Vitamine D : quel rôle joue-t-elle sur votre réponse immunitaire contre la COVID-19 ?

Vitamine D : quel rôle joue-t-elle sur votre réponse immunitaire contre la COVID-19 ?

Chaque hiver vous entendez parler d’elle : la vitamine D. C’est simple, elle passe de l’inconnue mal aimée à la star des vitamines. Elle se retrouve ainsi, pendant seulement quelques mois, sous les feux des projecteurs aux côtés de la vitamine C et A.

Bien connue pour son rôle immunitaire, avec la pandémie, elle a doublement attiré l’attention. Mais pas forcément pour les bonnes raisons !

Car malheureusement, celle qui pourrait être l’une de vos meilleures alliées pour lutter contre la pandémie est présentée comme un vulgaire actif de pacotille. Alors qu’en réalité elle participe à la lutte contre les formes graves du COVID-19 [1]. Mieux encore, selon une étude préliminaire menée en Norvège, une supplémentation en vitamine D pourrait aider à prévenir le SARS-coV-2 [2].

D’ailleurs dans certains services de réanimation, les malades, vaccinés ou non, atteints de COVID, se font contrôler leur taux de vitamine D dès leur hospitalisation. Et comme la plupart des patients (si ce n’est pas tous) en manquent, les médecins tentent de remonter leur taux en complément de leurs traitements.

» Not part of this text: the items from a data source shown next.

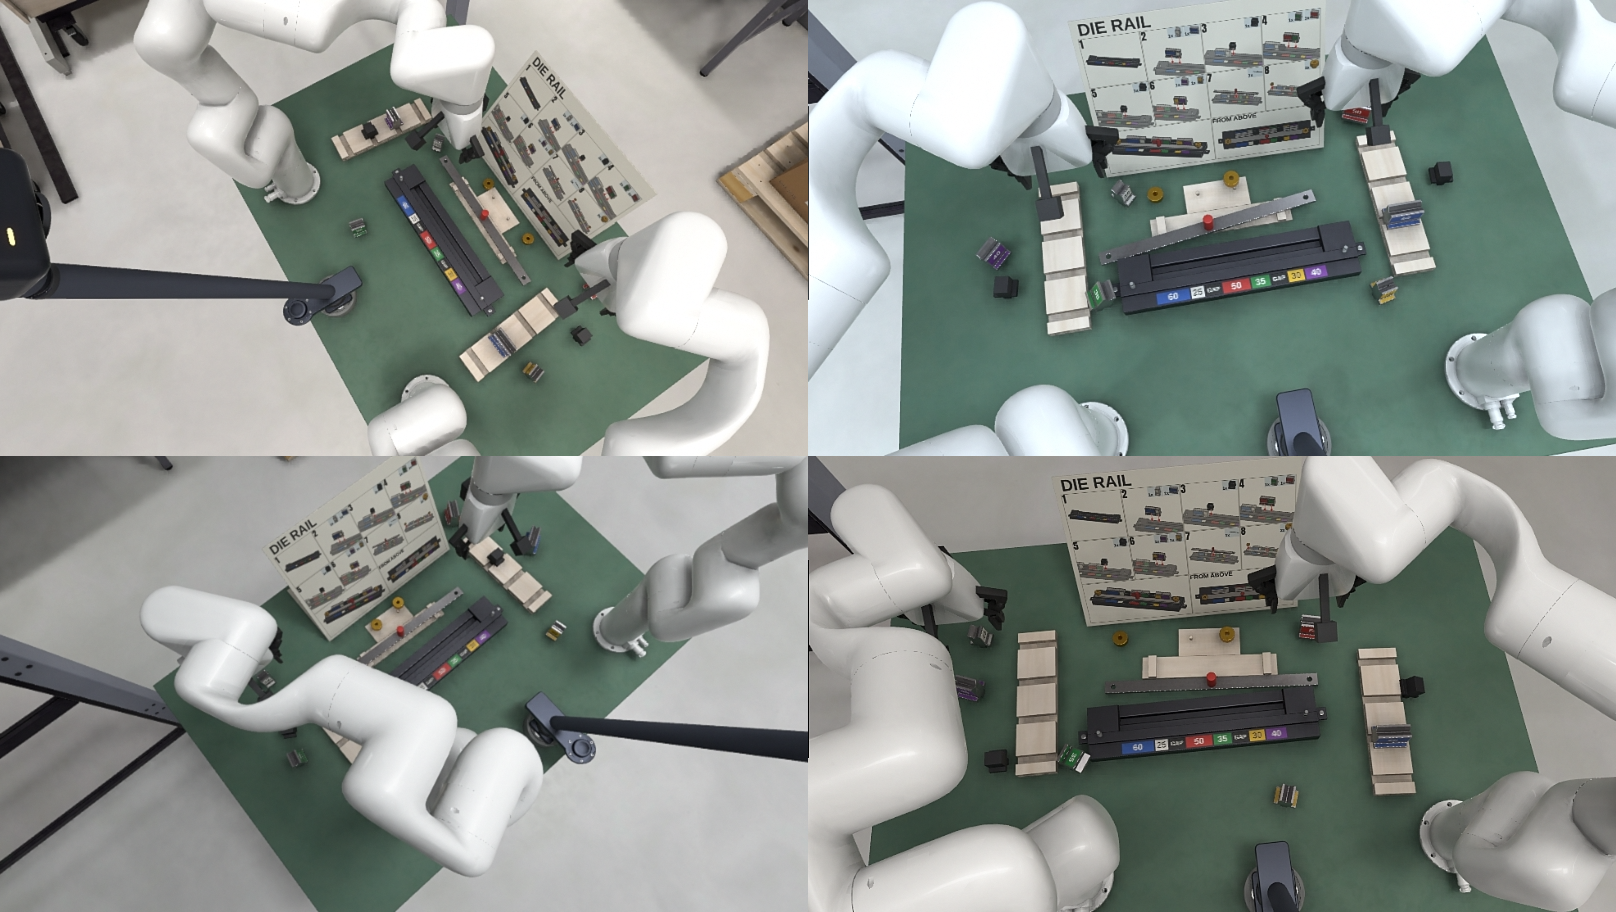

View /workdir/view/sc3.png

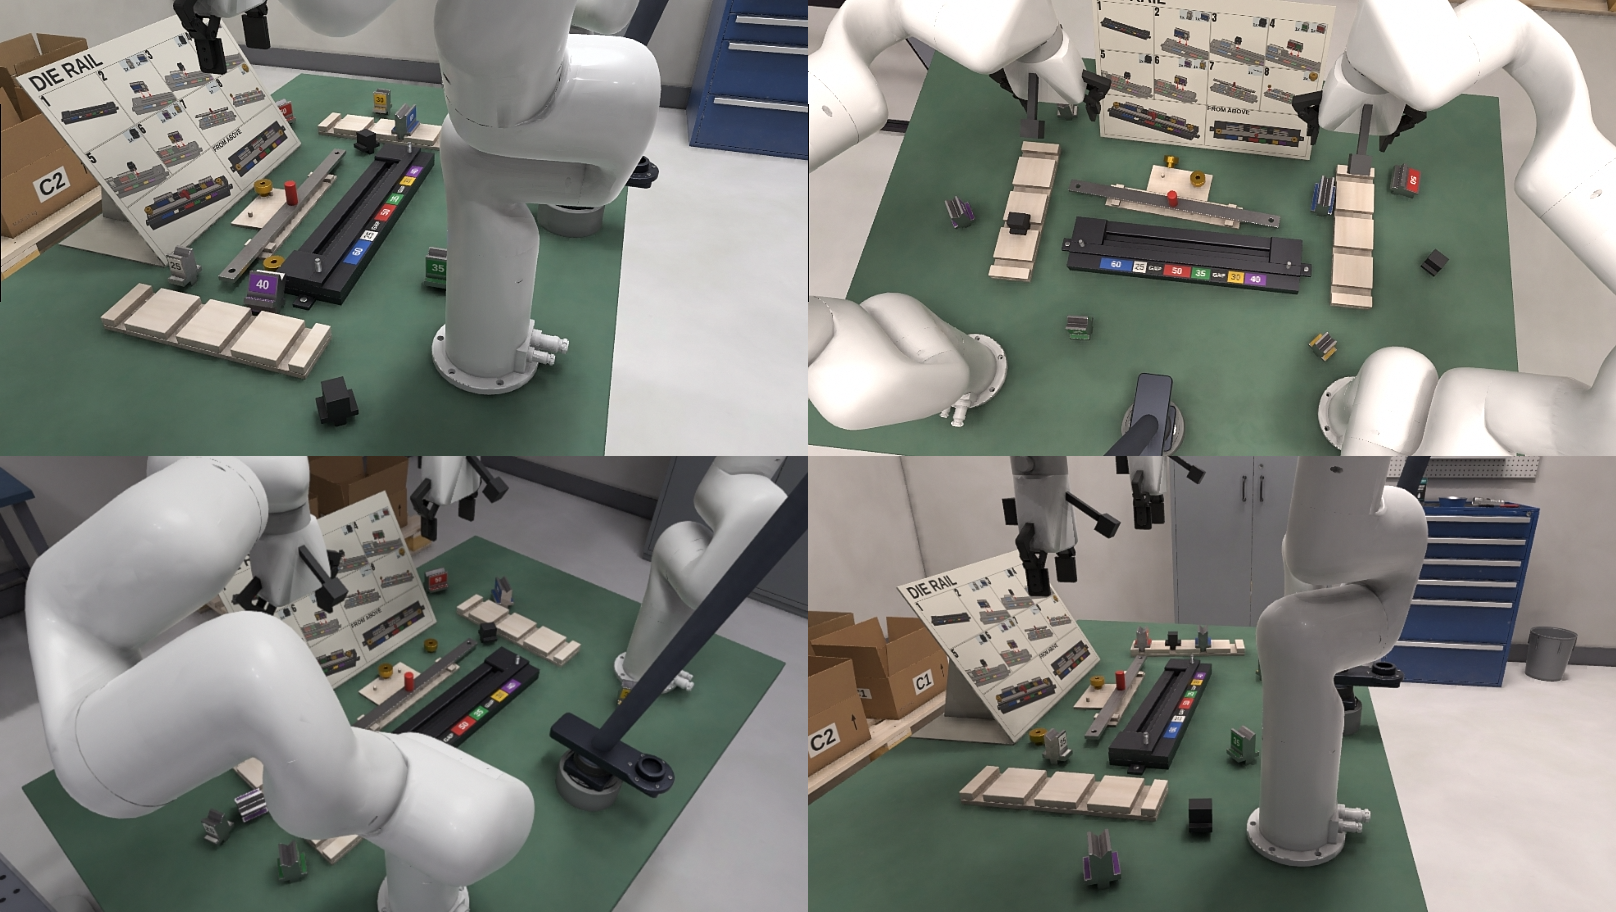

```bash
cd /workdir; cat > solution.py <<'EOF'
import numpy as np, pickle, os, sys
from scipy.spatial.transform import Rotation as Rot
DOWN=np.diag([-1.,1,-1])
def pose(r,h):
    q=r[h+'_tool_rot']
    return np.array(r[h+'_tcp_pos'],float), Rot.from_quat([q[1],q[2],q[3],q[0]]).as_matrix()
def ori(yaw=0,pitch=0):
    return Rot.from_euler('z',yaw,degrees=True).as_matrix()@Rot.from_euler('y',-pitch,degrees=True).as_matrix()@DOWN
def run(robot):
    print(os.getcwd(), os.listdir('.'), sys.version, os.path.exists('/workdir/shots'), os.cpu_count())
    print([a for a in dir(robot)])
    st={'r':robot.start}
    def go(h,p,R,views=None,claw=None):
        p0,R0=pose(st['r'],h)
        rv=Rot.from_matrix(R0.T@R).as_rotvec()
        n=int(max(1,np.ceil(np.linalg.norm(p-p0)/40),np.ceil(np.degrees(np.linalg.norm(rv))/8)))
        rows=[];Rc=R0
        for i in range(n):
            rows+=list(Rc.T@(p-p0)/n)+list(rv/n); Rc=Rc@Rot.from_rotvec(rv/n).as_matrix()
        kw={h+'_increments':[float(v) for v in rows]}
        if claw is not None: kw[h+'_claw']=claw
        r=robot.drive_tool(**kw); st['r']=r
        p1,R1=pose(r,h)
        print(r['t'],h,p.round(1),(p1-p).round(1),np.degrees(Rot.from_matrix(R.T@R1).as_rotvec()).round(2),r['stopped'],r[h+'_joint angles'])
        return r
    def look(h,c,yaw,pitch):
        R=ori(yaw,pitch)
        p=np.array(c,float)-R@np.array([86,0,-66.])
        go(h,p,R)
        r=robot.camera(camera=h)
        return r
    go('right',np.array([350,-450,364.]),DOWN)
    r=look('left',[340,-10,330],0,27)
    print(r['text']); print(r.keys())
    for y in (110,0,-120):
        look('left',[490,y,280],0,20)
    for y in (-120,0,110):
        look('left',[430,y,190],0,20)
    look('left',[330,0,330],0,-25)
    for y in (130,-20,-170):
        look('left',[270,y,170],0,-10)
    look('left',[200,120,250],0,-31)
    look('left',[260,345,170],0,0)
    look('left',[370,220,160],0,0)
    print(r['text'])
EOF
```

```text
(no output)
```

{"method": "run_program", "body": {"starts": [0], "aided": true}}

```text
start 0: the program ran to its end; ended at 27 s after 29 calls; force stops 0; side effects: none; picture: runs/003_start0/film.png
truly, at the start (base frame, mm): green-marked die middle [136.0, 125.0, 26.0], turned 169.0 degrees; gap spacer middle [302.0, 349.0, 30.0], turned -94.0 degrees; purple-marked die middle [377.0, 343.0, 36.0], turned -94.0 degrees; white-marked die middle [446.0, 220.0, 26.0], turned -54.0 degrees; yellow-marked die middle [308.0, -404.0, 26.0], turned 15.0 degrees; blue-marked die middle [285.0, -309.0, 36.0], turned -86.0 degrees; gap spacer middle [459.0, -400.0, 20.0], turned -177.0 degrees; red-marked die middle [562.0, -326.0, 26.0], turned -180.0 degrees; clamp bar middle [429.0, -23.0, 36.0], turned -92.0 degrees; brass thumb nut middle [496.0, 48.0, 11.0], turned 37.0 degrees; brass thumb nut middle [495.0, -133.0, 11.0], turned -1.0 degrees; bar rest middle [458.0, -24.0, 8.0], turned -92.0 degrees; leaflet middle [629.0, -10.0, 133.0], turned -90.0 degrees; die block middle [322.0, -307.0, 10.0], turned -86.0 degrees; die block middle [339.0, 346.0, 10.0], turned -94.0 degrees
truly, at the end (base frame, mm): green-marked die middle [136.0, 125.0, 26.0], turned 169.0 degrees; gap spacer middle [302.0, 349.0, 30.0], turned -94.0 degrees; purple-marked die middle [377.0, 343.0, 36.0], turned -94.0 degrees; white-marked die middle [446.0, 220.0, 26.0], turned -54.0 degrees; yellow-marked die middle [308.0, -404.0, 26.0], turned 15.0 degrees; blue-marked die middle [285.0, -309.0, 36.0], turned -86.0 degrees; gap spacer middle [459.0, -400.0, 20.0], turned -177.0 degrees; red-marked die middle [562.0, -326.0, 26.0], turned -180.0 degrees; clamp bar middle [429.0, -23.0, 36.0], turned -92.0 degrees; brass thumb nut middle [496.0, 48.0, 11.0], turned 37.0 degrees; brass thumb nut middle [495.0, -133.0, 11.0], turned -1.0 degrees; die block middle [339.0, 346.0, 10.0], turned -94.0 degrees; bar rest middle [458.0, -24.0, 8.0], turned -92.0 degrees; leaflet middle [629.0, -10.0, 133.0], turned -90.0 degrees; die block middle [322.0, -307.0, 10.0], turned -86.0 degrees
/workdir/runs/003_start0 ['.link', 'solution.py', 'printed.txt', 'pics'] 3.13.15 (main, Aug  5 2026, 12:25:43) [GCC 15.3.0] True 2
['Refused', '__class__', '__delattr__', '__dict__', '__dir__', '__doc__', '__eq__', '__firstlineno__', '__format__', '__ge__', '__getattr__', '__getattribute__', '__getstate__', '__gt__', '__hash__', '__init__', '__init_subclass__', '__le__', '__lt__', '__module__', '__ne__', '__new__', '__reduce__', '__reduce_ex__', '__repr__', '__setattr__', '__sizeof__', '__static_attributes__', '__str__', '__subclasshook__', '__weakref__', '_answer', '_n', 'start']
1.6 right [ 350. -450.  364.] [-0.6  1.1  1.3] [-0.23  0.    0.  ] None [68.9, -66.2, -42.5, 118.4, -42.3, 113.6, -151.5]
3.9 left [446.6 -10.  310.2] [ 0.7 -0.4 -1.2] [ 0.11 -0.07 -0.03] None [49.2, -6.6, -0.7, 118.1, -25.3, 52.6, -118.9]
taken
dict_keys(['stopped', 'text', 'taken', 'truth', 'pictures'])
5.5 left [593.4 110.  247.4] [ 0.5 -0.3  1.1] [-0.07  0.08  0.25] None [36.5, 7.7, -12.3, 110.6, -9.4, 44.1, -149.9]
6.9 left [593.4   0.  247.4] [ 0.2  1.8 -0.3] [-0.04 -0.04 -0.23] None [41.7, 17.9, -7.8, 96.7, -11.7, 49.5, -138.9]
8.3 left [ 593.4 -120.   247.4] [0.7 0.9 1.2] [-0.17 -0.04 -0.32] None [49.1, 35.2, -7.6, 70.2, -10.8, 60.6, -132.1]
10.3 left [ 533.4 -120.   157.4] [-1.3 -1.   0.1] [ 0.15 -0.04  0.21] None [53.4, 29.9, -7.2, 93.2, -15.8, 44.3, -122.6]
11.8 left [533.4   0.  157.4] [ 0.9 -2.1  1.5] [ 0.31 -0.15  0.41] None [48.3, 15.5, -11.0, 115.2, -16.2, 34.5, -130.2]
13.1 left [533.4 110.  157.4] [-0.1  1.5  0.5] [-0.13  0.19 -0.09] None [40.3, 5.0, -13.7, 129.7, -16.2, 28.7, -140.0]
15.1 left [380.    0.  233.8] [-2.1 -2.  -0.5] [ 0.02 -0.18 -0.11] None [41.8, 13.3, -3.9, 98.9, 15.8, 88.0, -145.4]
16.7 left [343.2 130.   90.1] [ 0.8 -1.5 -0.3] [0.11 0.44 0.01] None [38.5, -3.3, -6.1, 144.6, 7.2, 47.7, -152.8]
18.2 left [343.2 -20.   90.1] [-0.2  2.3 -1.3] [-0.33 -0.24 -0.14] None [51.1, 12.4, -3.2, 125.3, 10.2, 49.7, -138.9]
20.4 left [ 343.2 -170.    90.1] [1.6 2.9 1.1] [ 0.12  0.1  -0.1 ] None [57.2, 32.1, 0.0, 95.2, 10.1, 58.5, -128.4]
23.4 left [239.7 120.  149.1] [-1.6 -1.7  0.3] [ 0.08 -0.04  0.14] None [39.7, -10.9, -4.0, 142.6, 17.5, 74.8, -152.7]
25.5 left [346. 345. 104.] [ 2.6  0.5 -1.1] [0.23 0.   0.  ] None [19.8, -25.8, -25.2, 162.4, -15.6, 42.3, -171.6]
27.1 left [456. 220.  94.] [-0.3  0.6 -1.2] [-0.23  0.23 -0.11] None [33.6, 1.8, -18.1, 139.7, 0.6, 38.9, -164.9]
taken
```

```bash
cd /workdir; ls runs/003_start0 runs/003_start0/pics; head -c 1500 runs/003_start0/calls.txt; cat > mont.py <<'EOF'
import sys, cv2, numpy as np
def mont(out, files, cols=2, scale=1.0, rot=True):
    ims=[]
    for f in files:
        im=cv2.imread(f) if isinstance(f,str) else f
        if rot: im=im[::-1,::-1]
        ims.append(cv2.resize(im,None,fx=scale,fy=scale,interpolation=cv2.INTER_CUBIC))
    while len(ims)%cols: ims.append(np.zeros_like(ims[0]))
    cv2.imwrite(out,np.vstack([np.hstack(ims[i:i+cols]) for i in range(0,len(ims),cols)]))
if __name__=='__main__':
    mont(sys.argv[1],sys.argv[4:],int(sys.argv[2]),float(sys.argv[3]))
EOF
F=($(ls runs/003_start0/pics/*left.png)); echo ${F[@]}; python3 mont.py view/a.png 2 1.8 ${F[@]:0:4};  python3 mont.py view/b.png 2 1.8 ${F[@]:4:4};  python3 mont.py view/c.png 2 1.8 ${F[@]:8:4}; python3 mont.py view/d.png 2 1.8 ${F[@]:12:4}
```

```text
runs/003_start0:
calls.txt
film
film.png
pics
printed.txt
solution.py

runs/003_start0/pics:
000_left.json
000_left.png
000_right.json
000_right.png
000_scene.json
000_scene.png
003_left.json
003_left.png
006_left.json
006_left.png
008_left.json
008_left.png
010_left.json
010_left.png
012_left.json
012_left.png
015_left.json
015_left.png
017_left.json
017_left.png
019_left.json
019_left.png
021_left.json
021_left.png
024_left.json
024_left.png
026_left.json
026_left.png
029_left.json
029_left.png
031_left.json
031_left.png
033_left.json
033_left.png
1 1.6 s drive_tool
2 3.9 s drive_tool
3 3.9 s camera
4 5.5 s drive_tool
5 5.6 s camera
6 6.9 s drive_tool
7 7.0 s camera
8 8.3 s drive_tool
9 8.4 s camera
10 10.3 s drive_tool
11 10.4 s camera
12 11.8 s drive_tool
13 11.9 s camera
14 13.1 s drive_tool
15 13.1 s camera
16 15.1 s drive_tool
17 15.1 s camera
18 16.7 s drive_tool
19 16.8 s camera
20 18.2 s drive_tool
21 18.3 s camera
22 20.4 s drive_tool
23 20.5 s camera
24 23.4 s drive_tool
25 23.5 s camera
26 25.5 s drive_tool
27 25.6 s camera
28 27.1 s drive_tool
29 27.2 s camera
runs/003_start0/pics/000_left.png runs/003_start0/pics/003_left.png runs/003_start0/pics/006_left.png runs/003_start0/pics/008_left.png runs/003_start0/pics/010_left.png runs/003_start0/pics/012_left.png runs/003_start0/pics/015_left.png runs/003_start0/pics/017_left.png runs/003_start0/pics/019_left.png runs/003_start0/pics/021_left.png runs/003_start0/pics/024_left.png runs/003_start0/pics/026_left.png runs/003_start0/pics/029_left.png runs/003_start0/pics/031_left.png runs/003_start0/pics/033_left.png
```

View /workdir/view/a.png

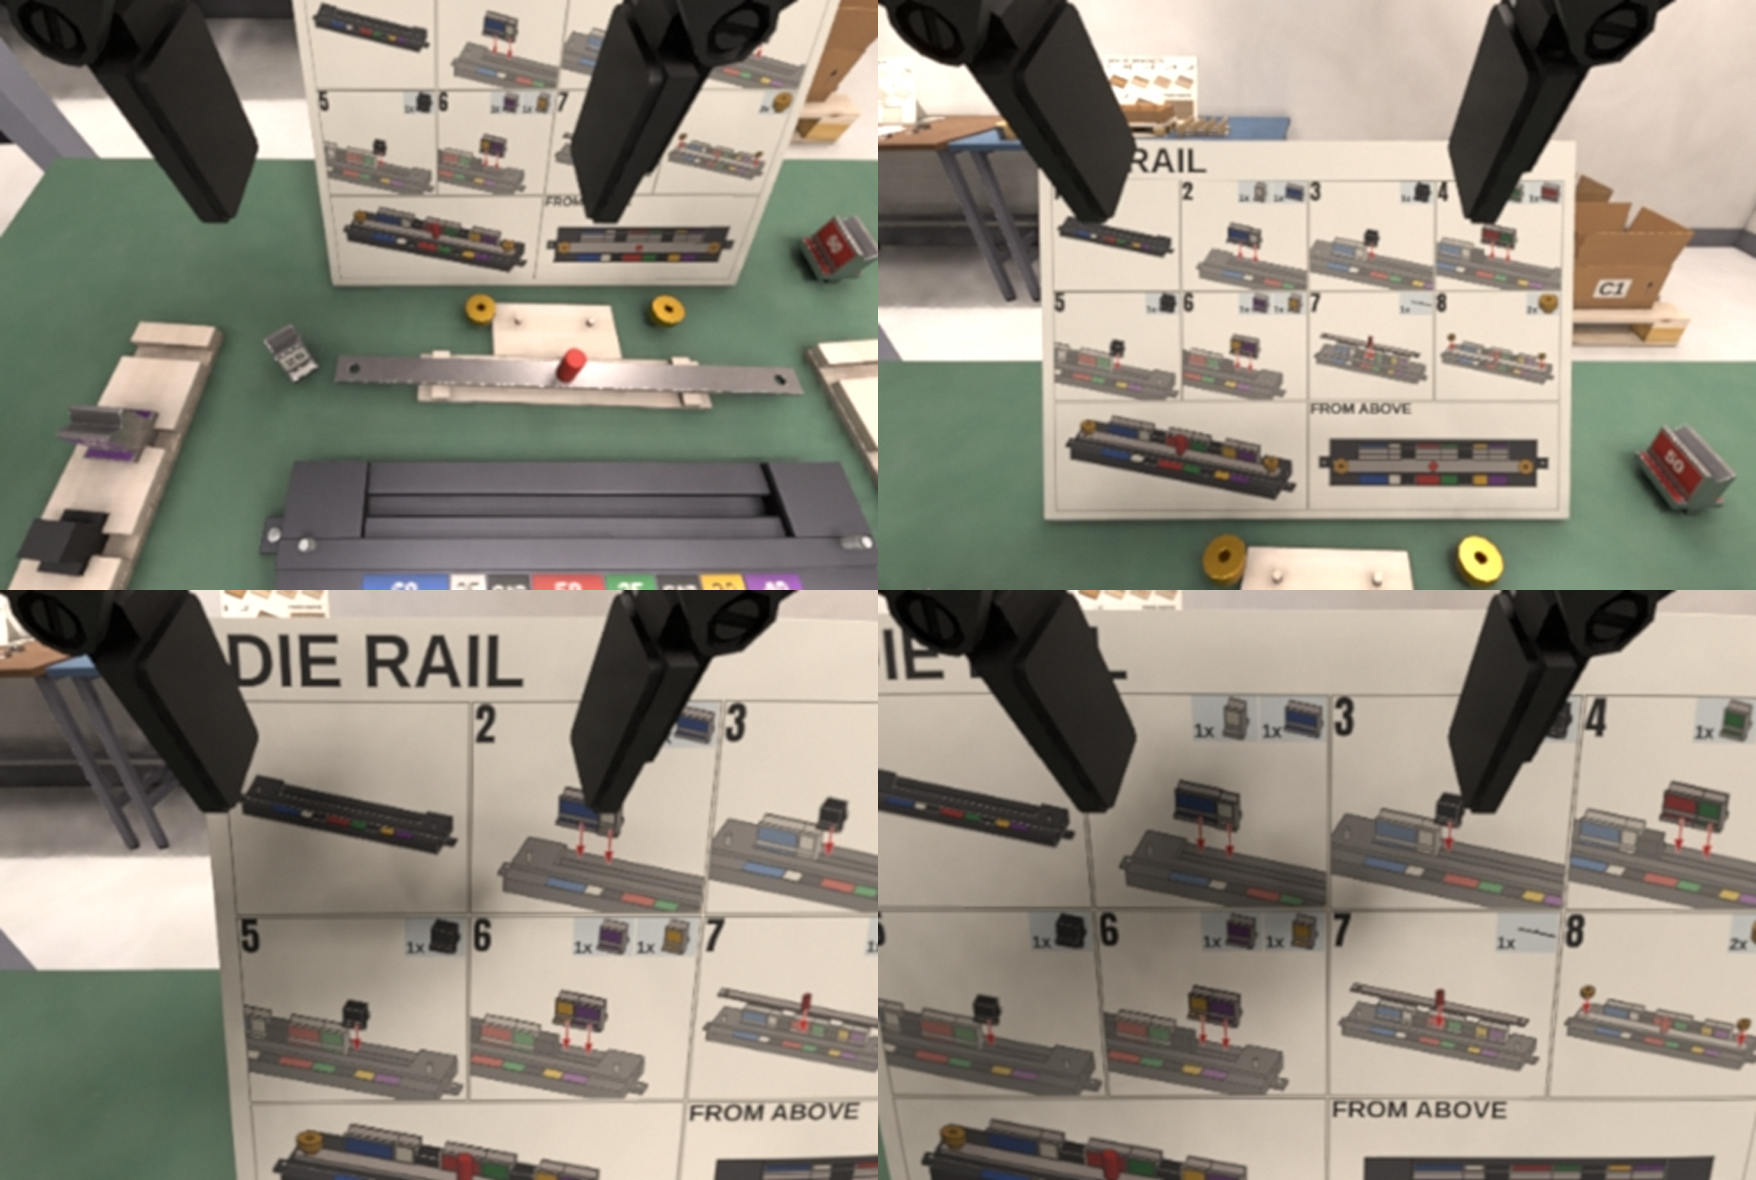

Une information peu relayée qui est pourtant capitale face à la situation actuelle. Car même si les études ciblées sur l’action de la vitamine D sur la Covid-19 restent rares, les résultats obtenus sont plus qu’encourageants.

La vitamine D est-elle aussi efficace contre les formes graves que les vaccins  ?

Si la COVID-19 n’entraîne généralement que des symptômes bénins (perte de goût, de l’odorat, fatigue, courbatures…) elle peut aussi progresser vers une réaction inflammatoire incontrôlée. Appelé « orages cytokiniques » (SDRA), il s’agit des formes graves. Celles qui provoquent une détresse respiratoire aiguë, souvent fatale [3]!

Les personnes âgées et celles ayant des comorbidités, telles que l’hypertension artérielle, le diabète ou l’obésité, sont plus à risque de développer une forme grave de COVID-19.

Une grande partie de la campagne vaccinale est basée sur le fait qu’elle ne prévient pas du SARS-coV-2, mais seulement des formes graves. Or, il semble que la vitamine D soit elle aussi un moyen efficace de les éviter [4].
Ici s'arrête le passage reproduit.